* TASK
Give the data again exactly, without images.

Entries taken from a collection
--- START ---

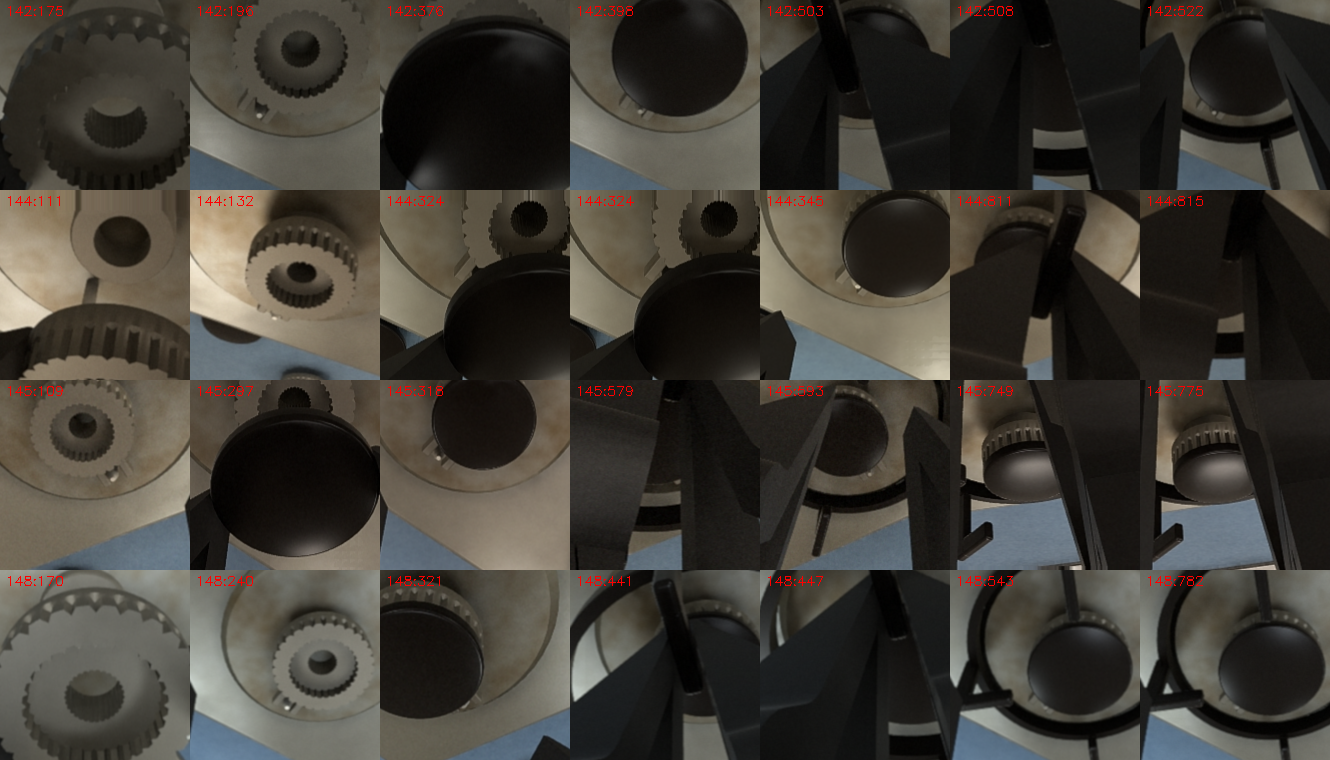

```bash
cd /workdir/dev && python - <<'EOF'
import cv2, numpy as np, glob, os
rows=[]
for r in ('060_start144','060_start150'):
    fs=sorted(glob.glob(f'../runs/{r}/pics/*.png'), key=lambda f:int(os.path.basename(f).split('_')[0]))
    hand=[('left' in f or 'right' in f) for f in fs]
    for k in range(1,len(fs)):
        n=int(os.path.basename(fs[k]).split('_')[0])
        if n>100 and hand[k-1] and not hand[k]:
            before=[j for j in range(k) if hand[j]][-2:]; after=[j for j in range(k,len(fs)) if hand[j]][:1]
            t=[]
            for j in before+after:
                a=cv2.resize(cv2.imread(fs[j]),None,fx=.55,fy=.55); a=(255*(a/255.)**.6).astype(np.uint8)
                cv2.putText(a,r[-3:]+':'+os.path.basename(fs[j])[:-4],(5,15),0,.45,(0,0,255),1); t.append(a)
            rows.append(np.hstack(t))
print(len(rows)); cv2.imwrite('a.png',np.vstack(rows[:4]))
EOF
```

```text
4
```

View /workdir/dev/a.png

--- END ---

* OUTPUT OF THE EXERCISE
```bash
cd /workdir/dev && python - <<'EOF'
import cv2, numpy as np, glob, os
rows=[]
for r in ('060_start144','060_start150'):
    fs=sorted(glob.glob(f'../runs/{r}/pics/*.png'), key=lambda f:int(os.path.basename(f).split('_')[0]))
    hand=[('left' in f or 'right' in f) for f in fs]
    for k in range(1,len(fs)):
        n=int(os.path.basename(fs[k]).split('_')[0])
        if n>100 and hand[k-1] and not hand[k]:
            before=[j for j in range(k) if hand[j]][-2:]; after=[j for j in range(k,len(fs)) if hand[j]][:1]
            t=[]
            for j in before+after:
                a=cv2.resize(cv2.imread(fs[j]),None,fx=.55,fy=.55); a=(255*(a/255.)**.6).astype(np.uint8)
                cv2.putText(a,r[-3:]+':'+os.path.basename(fs[j])[:-4],(5,15),0,.45,(0,0,255),1); t.append(a)
            rows.append(np.hstack(t))
print(len(rows)); cv2.imwrite('a.png',np.vstack(rows[:4]))
EOF
```

```text
4
```

View /workdir/dev/a.png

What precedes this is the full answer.